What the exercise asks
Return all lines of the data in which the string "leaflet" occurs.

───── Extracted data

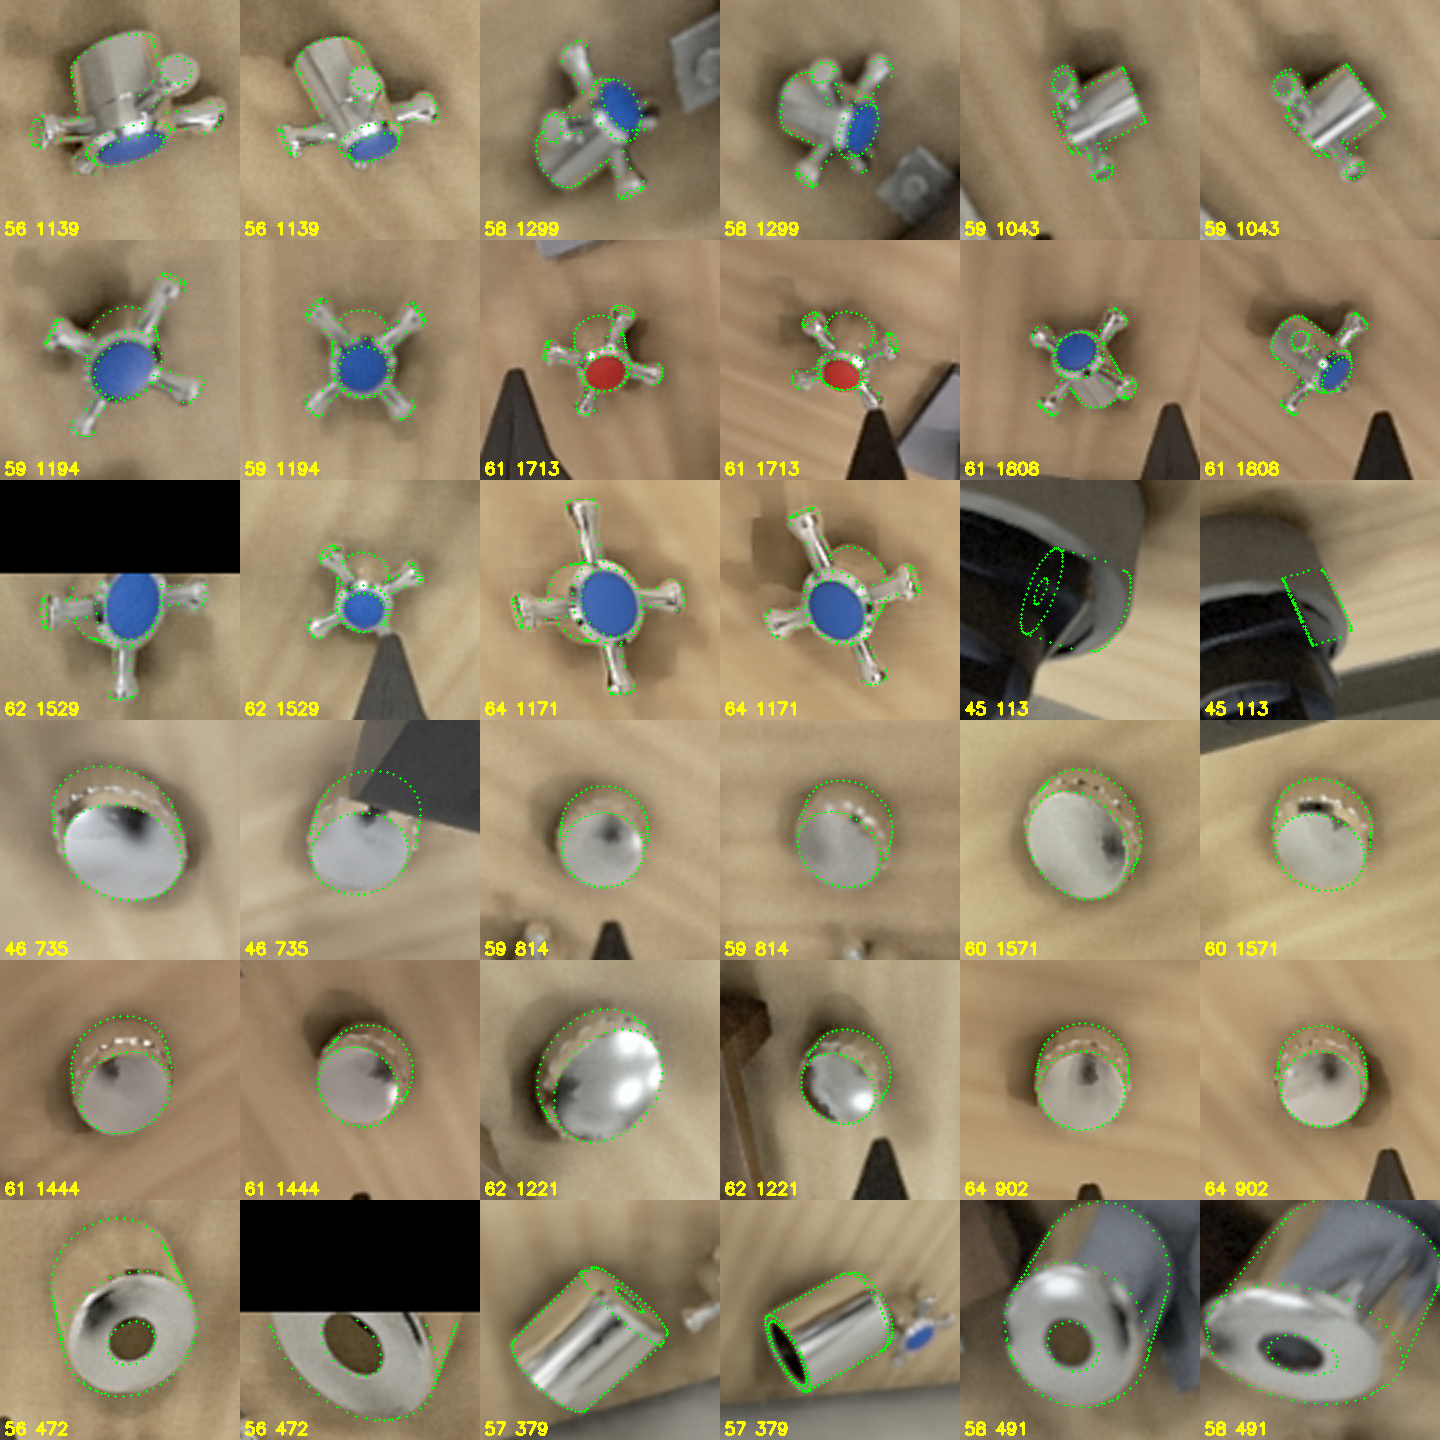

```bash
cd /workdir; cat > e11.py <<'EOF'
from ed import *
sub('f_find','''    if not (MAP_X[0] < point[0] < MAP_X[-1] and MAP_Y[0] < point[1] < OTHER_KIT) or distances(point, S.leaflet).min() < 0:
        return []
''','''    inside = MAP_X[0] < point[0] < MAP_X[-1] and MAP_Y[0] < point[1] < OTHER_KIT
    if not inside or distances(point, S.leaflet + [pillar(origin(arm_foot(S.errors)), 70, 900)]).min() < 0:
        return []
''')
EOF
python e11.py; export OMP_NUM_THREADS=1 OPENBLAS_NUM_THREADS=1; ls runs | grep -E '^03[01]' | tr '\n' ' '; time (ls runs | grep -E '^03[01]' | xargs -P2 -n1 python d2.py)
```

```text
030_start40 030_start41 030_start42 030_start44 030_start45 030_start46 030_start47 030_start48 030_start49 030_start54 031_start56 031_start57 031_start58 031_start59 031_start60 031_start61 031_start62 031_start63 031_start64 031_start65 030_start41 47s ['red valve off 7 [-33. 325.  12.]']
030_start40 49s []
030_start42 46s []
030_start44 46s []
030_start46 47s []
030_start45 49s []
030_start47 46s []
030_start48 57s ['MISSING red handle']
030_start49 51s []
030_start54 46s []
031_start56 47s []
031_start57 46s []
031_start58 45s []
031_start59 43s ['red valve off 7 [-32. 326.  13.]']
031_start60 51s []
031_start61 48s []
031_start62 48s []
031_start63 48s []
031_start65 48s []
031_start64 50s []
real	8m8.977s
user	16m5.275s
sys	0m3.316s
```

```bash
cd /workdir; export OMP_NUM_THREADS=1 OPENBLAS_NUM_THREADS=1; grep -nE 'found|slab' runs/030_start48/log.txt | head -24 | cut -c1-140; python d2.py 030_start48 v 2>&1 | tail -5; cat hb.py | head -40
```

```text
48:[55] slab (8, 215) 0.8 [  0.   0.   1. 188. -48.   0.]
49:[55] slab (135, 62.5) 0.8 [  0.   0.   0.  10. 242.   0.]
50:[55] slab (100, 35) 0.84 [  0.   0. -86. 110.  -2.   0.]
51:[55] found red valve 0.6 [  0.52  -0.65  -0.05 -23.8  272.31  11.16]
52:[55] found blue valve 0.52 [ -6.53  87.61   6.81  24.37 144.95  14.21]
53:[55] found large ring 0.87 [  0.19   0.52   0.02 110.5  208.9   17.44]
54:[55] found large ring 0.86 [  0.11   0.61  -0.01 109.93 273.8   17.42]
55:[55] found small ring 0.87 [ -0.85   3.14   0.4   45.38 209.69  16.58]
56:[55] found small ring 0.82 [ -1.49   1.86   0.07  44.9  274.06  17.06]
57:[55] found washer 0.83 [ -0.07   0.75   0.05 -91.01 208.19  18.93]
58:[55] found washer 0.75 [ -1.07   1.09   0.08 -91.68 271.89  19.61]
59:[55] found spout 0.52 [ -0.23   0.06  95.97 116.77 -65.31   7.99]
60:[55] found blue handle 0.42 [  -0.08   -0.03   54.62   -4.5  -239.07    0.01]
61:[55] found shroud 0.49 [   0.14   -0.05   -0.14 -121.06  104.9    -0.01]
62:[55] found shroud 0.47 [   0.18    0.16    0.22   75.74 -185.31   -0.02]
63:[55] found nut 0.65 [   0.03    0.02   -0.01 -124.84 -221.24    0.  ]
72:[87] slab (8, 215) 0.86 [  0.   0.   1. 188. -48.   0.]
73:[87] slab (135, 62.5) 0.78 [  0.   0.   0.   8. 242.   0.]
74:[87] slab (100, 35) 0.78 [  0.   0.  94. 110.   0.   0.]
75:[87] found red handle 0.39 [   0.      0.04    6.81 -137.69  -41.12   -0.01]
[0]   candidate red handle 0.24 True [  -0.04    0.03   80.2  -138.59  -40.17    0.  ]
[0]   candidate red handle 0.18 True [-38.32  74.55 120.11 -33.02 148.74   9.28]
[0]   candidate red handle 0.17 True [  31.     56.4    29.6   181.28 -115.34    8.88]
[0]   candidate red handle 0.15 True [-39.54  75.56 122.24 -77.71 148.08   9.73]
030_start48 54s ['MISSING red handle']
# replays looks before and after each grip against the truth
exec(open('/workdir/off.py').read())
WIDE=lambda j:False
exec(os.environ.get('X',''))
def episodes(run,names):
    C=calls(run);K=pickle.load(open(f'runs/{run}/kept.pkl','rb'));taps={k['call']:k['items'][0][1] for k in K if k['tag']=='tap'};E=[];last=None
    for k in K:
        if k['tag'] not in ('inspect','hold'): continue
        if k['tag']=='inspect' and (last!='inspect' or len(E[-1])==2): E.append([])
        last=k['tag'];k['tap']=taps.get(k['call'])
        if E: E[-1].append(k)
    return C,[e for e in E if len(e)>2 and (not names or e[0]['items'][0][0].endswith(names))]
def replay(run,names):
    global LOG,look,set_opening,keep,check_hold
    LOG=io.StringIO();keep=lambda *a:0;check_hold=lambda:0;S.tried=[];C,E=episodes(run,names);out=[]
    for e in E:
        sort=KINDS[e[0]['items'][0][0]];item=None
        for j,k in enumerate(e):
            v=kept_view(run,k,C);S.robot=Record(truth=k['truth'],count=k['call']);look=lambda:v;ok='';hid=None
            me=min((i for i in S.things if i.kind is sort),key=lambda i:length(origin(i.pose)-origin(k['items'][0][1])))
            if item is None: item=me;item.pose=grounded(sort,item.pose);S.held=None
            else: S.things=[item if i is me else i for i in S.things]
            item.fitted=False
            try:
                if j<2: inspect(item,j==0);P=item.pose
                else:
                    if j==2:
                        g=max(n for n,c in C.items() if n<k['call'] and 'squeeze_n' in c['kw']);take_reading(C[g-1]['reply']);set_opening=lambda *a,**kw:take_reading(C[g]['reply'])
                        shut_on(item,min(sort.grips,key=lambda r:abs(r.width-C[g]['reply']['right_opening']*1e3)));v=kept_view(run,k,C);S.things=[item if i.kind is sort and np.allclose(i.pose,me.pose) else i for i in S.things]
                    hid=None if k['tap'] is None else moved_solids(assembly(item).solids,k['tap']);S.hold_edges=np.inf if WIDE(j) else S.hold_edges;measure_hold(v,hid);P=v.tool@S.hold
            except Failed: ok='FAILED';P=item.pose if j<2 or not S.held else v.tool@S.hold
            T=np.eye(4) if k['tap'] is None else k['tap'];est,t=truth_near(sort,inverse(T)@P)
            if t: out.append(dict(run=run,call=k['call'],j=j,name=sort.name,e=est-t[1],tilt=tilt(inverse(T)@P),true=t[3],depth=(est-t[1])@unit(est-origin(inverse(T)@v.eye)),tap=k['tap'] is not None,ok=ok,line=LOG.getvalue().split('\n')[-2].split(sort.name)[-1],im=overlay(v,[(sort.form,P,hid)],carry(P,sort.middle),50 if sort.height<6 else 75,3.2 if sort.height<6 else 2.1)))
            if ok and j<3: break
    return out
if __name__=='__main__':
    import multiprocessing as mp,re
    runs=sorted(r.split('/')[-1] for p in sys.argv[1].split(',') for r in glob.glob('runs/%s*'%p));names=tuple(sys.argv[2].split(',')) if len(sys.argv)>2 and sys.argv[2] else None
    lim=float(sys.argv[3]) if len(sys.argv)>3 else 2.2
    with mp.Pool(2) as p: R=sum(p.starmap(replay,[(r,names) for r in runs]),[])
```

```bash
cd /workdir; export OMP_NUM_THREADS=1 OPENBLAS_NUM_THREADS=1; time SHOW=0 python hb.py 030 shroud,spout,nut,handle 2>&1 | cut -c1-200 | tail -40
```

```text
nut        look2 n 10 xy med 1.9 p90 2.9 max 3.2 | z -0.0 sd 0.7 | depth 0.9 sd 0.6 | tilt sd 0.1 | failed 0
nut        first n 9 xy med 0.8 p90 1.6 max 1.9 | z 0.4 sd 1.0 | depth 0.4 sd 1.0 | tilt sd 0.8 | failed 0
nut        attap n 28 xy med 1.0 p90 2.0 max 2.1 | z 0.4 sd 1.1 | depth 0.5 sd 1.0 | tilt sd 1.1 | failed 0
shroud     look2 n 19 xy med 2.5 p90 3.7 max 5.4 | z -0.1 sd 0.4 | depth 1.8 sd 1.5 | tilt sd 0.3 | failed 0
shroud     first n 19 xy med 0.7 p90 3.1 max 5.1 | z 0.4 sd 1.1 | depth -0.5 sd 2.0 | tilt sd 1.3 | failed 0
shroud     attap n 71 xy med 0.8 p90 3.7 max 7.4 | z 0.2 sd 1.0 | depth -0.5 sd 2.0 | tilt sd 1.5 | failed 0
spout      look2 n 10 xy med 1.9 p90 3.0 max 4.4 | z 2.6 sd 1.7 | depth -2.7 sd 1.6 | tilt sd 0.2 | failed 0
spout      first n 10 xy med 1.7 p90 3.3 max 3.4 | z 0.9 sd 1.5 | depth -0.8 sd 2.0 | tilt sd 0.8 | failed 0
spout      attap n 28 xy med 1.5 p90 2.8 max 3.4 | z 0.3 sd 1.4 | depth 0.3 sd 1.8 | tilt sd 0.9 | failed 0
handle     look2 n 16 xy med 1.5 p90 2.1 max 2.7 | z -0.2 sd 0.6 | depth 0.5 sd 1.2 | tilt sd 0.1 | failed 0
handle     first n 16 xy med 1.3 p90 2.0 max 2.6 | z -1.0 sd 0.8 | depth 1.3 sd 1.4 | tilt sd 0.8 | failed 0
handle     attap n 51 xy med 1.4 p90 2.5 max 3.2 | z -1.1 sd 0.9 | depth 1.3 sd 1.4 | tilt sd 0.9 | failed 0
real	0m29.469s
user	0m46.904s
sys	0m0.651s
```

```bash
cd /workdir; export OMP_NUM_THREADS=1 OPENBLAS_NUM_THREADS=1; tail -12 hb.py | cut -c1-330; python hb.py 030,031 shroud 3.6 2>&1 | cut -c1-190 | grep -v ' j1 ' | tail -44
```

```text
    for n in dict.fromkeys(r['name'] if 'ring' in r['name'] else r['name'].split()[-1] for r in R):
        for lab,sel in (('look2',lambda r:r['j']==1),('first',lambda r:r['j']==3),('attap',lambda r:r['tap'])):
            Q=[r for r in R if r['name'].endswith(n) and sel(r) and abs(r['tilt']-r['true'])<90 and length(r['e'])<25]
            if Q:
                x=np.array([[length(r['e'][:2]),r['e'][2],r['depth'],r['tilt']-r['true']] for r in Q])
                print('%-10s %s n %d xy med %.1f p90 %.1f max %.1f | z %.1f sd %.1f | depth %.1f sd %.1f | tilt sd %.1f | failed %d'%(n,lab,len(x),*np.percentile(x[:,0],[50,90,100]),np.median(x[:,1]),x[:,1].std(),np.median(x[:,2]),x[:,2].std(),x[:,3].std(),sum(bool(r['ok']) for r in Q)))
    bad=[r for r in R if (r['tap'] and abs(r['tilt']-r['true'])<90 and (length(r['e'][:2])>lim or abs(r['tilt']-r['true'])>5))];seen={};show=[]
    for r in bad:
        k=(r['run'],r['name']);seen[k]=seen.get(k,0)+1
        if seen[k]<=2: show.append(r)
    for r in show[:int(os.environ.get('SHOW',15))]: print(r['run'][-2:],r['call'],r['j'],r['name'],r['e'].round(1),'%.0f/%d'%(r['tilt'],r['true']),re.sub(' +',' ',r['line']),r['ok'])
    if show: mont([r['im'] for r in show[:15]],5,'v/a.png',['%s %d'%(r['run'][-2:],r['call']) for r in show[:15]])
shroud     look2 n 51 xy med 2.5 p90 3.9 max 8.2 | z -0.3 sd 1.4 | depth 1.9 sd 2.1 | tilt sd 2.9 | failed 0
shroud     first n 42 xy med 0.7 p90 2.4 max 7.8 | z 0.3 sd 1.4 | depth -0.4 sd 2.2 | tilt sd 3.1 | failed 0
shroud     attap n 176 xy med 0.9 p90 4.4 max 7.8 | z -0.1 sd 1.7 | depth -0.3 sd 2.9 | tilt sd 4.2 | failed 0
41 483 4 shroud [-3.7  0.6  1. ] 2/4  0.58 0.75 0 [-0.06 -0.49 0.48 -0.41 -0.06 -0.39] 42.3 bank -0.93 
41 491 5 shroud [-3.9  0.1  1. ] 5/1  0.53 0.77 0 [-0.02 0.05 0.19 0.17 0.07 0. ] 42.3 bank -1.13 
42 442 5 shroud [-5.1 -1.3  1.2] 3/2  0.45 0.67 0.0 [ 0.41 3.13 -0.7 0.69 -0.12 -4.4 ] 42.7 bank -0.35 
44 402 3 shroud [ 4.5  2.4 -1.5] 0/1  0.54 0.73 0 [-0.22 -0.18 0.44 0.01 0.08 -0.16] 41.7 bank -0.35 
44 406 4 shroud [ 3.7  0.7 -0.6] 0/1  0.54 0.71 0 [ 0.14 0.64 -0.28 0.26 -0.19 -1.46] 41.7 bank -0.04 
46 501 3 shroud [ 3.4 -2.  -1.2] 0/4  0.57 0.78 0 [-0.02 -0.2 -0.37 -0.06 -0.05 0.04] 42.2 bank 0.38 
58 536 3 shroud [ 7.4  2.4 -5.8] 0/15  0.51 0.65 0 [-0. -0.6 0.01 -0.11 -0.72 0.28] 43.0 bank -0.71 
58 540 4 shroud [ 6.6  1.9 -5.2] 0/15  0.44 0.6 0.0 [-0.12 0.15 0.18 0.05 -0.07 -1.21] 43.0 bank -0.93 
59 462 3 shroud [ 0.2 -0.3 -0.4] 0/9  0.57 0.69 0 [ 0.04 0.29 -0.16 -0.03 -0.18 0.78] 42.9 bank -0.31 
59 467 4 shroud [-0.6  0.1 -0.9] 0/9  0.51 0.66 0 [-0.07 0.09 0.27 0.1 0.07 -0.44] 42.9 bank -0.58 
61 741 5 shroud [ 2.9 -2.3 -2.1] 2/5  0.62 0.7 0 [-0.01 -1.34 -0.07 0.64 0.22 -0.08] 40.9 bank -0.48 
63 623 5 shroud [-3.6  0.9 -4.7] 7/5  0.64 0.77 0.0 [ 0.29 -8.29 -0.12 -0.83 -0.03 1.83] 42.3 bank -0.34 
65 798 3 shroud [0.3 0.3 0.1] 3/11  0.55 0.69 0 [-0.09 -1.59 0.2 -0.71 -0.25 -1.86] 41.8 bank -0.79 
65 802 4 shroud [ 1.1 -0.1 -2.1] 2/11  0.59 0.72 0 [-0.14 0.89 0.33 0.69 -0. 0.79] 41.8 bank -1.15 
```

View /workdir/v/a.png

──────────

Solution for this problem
sub('f_find','''    if not (MAP_X[0] < point[0] < MAP_X[-1] and MAP_Y[0] < point[1] < OTHER_KIT) or distances(point, S.leaflet).min() < 0:
    if not inside or distances(point, S.leaflet + [pillar(origin(arm_foot(S.errors)), 70, 900)]).min() < 0:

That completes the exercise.